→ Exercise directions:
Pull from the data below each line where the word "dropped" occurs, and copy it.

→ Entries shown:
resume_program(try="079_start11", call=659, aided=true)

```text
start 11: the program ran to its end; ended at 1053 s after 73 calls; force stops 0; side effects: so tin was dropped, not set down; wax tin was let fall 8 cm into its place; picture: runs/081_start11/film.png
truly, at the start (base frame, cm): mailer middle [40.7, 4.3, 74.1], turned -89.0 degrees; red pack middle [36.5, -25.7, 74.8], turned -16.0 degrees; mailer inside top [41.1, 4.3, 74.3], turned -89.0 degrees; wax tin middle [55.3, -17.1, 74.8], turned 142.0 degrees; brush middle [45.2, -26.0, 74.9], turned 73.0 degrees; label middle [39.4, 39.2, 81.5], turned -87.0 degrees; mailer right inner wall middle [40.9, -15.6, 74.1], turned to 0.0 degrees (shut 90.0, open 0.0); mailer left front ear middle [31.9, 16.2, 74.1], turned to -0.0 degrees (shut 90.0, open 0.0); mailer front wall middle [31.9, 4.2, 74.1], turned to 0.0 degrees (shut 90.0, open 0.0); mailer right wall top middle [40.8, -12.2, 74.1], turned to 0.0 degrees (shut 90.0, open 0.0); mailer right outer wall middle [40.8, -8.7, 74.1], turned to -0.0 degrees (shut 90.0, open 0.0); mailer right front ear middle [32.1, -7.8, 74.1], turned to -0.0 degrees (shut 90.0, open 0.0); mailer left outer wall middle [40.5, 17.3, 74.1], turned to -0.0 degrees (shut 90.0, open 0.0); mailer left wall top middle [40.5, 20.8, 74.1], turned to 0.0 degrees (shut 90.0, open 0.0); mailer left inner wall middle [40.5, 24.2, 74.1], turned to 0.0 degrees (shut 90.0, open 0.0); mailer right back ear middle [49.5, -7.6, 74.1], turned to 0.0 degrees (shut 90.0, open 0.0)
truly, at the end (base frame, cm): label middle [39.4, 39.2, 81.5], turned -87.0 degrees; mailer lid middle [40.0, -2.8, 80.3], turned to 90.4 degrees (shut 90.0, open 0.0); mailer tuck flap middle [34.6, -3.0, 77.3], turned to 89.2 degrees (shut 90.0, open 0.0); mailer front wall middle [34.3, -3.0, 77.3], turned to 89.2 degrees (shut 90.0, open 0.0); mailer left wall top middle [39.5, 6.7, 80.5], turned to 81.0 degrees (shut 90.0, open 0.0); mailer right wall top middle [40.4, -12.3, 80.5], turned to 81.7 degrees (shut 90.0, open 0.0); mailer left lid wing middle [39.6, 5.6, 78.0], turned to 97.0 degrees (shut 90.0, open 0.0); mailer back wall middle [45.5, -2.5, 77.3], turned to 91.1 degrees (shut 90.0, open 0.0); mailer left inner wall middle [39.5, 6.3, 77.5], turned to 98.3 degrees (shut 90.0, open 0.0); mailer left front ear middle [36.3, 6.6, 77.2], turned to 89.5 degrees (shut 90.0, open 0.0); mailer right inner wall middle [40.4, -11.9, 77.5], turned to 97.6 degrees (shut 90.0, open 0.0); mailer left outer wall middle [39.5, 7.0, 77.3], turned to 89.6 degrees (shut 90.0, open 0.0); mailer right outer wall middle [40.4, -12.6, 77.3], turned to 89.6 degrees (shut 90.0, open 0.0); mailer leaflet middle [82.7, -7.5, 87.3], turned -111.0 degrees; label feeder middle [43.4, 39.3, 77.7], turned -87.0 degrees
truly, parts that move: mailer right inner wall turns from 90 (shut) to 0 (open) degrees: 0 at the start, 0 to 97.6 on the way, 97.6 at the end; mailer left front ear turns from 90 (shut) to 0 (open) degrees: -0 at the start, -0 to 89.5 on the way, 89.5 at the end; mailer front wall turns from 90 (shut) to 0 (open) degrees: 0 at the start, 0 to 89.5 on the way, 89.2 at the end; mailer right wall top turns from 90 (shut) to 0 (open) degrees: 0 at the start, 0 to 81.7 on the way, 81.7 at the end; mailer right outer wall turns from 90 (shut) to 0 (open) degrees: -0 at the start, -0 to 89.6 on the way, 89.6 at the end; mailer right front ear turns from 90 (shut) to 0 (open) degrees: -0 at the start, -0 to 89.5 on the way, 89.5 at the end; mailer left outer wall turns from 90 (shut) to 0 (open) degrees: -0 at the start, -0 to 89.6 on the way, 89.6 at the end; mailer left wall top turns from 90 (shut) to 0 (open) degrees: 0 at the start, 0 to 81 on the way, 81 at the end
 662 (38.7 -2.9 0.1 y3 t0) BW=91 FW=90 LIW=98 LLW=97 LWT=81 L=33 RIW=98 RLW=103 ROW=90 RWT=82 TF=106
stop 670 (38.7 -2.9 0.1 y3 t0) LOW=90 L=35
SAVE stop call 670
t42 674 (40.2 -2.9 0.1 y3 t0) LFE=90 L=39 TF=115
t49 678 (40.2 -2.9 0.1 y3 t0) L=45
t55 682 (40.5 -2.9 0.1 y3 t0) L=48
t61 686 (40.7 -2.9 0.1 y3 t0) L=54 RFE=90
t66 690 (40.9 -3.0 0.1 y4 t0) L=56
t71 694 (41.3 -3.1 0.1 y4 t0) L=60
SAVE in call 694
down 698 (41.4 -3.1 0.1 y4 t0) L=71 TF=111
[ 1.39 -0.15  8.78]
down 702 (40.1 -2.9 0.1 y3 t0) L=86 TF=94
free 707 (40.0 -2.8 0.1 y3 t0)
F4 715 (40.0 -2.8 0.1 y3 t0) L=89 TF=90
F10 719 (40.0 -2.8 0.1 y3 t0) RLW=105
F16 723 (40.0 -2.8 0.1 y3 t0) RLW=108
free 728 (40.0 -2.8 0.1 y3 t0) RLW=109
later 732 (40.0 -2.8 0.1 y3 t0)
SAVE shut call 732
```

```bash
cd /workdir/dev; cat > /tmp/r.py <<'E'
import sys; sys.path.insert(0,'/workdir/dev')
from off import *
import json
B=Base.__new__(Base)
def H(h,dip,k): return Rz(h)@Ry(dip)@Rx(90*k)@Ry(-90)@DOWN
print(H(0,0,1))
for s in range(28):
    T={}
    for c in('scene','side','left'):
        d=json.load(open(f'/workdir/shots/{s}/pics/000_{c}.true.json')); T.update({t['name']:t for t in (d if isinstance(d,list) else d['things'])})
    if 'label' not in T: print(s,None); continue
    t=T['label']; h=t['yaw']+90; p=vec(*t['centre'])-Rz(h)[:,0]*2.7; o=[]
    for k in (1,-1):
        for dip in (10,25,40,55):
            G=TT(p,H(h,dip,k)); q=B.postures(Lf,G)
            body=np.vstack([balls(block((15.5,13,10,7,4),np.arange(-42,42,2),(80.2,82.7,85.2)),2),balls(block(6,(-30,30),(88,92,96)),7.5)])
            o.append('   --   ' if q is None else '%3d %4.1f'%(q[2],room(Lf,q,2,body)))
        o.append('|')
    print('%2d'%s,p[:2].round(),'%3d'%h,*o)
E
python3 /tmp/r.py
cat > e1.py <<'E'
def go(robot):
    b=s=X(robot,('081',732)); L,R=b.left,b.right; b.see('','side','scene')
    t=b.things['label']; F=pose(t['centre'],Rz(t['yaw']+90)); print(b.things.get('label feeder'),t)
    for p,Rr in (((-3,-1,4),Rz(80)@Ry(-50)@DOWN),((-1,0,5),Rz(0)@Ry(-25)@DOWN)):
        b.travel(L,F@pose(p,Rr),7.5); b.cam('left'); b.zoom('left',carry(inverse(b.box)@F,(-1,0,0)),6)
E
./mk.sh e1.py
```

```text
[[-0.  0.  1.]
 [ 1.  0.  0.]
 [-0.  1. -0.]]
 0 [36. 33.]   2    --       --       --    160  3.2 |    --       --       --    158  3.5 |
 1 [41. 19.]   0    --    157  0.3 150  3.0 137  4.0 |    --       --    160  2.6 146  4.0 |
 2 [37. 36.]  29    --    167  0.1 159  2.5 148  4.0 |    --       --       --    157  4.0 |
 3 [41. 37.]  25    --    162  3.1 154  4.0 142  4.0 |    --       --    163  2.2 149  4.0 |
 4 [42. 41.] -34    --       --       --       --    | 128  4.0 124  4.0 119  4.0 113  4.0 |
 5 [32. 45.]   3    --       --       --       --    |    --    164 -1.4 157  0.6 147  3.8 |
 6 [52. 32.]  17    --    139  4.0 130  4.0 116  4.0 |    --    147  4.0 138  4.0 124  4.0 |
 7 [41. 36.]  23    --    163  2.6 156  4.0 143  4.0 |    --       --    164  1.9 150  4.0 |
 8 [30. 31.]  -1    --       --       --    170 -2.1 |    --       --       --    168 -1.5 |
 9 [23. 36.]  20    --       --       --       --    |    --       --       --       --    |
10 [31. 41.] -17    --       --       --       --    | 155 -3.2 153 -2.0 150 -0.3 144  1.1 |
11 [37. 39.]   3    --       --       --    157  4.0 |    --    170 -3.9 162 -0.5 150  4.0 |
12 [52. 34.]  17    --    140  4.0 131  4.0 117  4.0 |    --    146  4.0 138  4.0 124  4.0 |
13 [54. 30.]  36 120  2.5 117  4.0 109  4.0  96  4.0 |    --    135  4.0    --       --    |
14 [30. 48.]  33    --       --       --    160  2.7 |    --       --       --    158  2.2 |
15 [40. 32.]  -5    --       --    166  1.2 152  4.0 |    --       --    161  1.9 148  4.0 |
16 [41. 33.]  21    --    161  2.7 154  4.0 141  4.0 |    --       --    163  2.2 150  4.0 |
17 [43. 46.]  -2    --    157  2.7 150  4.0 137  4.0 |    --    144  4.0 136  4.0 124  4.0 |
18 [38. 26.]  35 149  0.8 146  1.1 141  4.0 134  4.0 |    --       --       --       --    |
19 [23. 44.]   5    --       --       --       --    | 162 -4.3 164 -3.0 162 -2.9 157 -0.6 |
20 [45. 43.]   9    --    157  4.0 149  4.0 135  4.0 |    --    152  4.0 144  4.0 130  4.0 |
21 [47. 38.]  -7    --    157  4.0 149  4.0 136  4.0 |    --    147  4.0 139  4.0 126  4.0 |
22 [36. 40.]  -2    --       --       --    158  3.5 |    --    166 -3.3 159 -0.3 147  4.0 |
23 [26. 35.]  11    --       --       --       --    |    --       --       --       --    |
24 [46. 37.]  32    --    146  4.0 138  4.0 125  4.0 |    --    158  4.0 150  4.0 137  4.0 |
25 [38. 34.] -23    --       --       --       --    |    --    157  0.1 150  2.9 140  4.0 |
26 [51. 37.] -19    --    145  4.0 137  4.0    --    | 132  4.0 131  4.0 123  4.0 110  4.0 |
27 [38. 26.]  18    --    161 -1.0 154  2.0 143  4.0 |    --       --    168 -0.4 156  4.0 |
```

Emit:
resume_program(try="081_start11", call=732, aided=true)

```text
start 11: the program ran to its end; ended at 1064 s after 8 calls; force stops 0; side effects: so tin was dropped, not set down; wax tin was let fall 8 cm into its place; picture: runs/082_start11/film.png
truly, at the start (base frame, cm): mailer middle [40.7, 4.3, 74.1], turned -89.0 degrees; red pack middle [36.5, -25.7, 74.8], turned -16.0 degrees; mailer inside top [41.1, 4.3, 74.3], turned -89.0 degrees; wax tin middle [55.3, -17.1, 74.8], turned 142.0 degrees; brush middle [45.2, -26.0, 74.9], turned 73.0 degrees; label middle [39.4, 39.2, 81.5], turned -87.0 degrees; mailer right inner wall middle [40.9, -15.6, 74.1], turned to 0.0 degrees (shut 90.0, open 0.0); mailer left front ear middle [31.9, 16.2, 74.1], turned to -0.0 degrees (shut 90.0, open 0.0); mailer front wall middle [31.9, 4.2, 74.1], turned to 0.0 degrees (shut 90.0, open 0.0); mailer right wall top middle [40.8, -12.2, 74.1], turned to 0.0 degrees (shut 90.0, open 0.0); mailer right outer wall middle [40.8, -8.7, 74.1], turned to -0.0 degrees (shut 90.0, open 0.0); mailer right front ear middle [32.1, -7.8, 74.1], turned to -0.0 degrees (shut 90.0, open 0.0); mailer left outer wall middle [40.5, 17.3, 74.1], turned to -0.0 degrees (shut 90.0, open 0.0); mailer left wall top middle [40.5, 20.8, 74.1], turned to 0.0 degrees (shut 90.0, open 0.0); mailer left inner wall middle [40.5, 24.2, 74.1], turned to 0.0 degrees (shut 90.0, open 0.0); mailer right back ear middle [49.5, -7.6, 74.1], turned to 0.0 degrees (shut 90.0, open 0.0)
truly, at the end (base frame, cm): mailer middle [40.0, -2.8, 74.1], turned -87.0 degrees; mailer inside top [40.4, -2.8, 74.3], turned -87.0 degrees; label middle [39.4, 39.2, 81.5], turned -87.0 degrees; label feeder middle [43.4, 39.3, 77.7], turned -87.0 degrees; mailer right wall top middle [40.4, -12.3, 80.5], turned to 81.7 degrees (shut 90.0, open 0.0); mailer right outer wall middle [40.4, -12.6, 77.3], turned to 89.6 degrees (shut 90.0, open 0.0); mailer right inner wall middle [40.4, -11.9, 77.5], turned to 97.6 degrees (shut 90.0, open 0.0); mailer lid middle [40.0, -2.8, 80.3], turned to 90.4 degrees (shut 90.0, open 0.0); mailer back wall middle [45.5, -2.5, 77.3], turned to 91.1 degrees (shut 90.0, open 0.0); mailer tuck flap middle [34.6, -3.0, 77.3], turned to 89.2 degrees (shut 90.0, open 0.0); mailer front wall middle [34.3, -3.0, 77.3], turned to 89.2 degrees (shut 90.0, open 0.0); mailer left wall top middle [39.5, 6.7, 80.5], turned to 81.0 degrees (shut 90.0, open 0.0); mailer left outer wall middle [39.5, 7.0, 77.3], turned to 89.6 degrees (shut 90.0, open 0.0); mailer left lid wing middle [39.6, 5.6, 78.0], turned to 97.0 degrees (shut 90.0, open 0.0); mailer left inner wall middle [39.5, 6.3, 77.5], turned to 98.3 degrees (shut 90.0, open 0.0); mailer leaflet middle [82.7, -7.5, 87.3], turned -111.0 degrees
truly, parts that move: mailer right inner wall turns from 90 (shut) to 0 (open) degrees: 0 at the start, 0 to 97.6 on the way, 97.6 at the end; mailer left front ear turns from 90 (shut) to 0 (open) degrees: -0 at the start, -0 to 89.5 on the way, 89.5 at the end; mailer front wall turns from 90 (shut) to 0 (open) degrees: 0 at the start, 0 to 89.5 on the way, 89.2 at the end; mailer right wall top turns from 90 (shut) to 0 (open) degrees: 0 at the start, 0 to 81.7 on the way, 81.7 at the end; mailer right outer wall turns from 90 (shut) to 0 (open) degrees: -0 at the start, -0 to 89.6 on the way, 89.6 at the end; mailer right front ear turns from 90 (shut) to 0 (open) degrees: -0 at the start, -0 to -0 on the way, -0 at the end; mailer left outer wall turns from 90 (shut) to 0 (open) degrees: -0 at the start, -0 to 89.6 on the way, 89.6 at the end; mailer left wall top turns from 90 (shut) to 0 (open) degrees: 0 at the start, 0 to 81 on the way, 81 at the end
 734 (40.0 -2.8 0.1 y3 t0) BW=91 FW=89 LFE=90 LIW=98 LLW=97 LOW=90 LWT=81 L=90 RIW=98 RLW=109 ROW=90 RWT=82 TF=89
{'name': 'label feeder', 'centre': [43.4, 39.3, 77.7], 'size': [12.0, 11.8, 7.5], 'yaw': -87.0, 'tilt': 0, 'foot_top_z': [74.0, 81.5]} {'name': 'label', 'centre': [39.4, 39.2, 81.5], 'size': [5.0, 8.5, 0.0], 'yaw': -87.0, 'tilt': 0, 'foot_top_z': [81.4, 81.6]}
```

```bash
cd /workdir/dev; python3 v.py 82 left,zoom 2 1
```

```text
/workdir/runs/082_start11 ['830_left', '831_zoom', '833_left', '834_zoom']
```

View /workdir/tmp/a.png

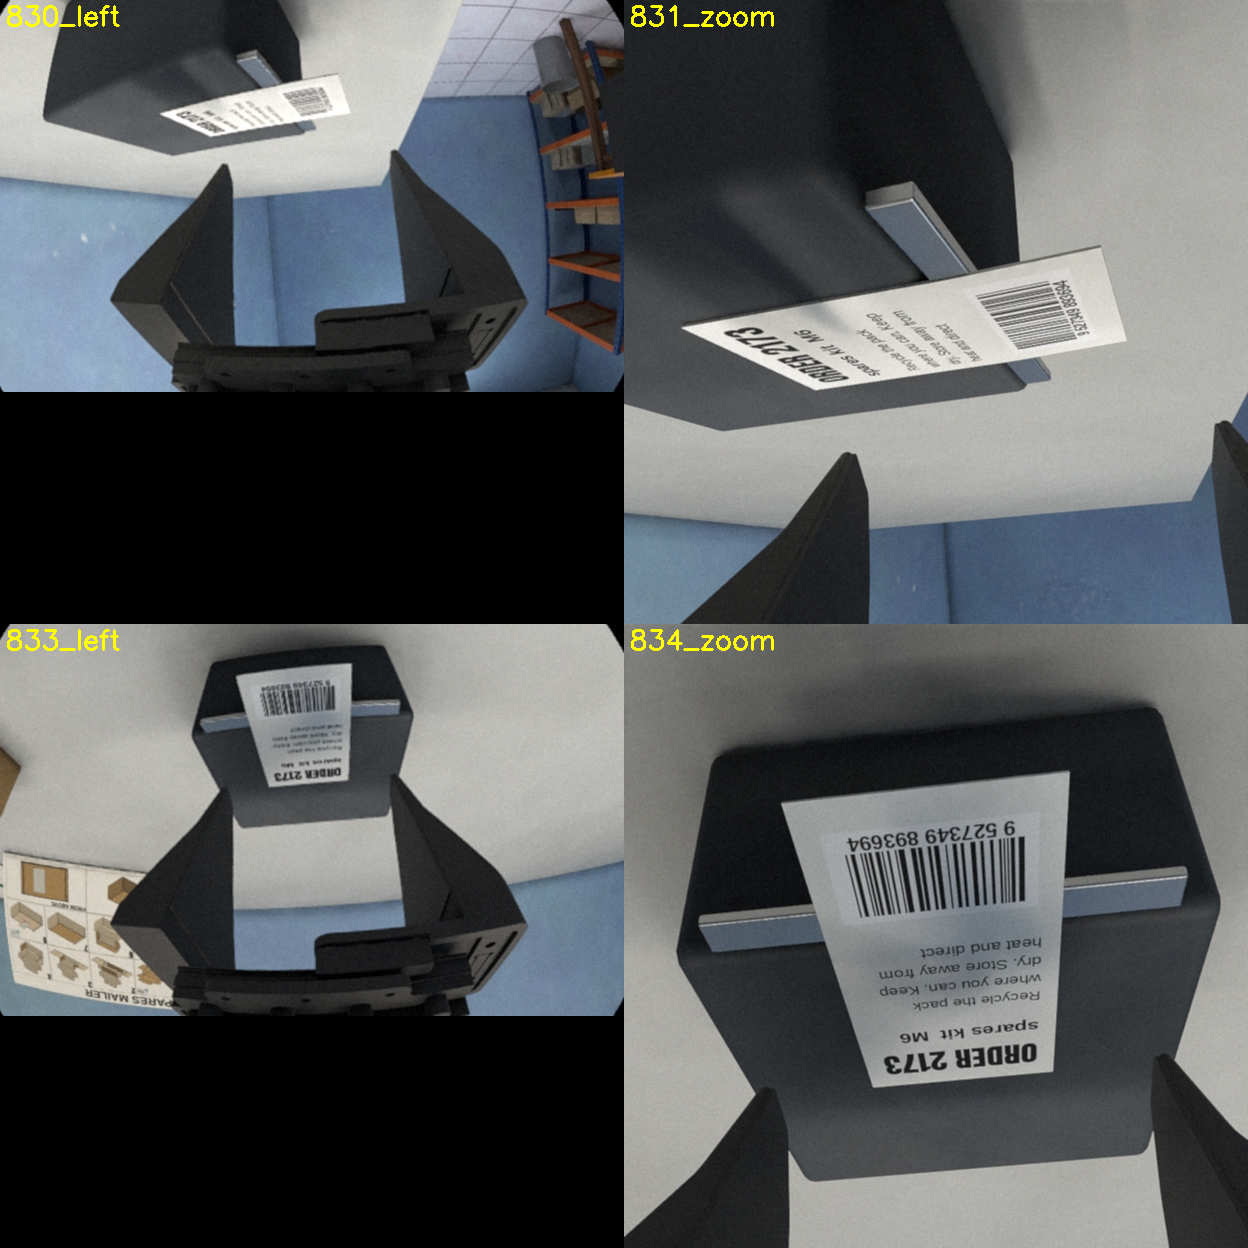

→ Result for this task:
start 11: the program ran to its end; ended at 1053 s after 73 calls; force stops 0; side effects: so tin was dropped, not set down; wax tin was let fall 8 cm into its place; picture: runs/081_start11/film.png
start 11: the program ran to its end; ended at 1064 s after 8 calls; force stops 0; side effects: so tin was dropped, not set down; wax tin was let fall 8 cm into its place; picture: runs/082_start11/film.png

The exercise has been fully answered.